FROM EIR DAILY ALERT
Detailed Coverage of LaRouche Candidate Wieczorek in South Dakota
July 17, 2018 (EIRNS)—The Yankton, South Dakota Daily Press & Dakotan ran a detailed article on LaRouche movement candidate Ron Wieczorek today by Reilly Biel, introduced by a large photo of the farmer candidate. “Above all else,” it began, “Ron Wieczorek says he wants his grandchildren to have the best future possible available to them.” Biel identified Ron as “a Lyndon LaRouche Democrat running on the independent ticket.” Wieczorek explains that he is in the Democratic tradition of FDR and JFK, and the Republican tradition of Abraham Lincoln. “He is also an admirer of one-time South Dakota governor and three-term senator Peter Norbeck, who is known for his work investigating Wall Street after the crash of 1929.”
“We need more of that mentality again,” Wieczorek is quoted. Pointing to massive debt bubbles, he said:
“I don’t care whether you talk about student loan debt, car debt, or home mortgages; the corporate debt is totally out of control. We’ve got corporations borrowing money to buy their own stock to drive the market up. That’s a lunacy that shouldn’t be permitted to happen.”
The author writes that he “isn’t critical of President Trump’s recent tariffs.” Wieczorek describes the British free trade practices, and asks rhetorically, “How do you build a trade system based on looting your customer?” Then he zeros in on the American System: “This country was built on tariffs and duties. We didn’t have a Federal Reserve or income tax until the early 1900s. That’s when we did away with the parity system, except for that period under Roosevelt and Kennedy.”

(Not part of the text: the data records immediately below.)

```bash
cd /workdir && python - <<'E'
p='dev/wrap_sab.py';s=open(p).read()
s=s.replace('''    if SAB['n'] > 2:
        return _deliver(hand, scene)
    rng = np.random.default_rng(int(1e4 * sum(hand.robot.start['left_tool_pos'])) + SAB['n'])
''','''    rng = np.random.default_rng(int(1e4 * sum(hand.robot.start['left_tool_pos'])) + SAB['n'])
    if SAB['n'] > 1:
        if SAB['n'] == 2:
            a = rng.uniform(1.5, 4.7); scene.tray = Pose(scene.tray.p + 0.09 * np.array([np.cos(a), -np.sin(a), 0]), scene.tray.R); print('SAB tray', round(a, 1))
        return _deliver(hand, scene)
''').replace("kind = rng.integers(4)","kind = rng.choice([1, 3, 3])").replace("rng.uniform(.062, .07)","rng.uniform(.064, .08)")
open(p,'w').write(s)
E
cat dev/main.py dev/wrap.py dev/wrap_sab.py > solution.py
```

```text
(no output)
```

The Daily Press reported that
“Instead of alienating people, Wieczorek seeks to establish friendly relations with other nations in an effort to prevent potential conflicts down the road. He practiced this in the early 1990s when he organized shipments of milk powder to Baghdad. ... ‘I didn’t want those young kids to be the enemies of my grandchildren.’ ”
The author says,
“For years, he has been passionate about reinstating the Glass-Steagall Act, a piece of legislation that prevented the undue diversion of funds into speculative operations. Its repeal in 1999 has had disastrous consequences that led to the Great Recession of 2008-2009, he said.”
Then Wieczorek is directly quoted:
“Today, we have international bankers telling our government what to do.... They’re not representatives of the people. The representatives are supposed to be guys like me who are going to Washington. That has to happen, or we will lose our country, and my grandchildren deserve a future.”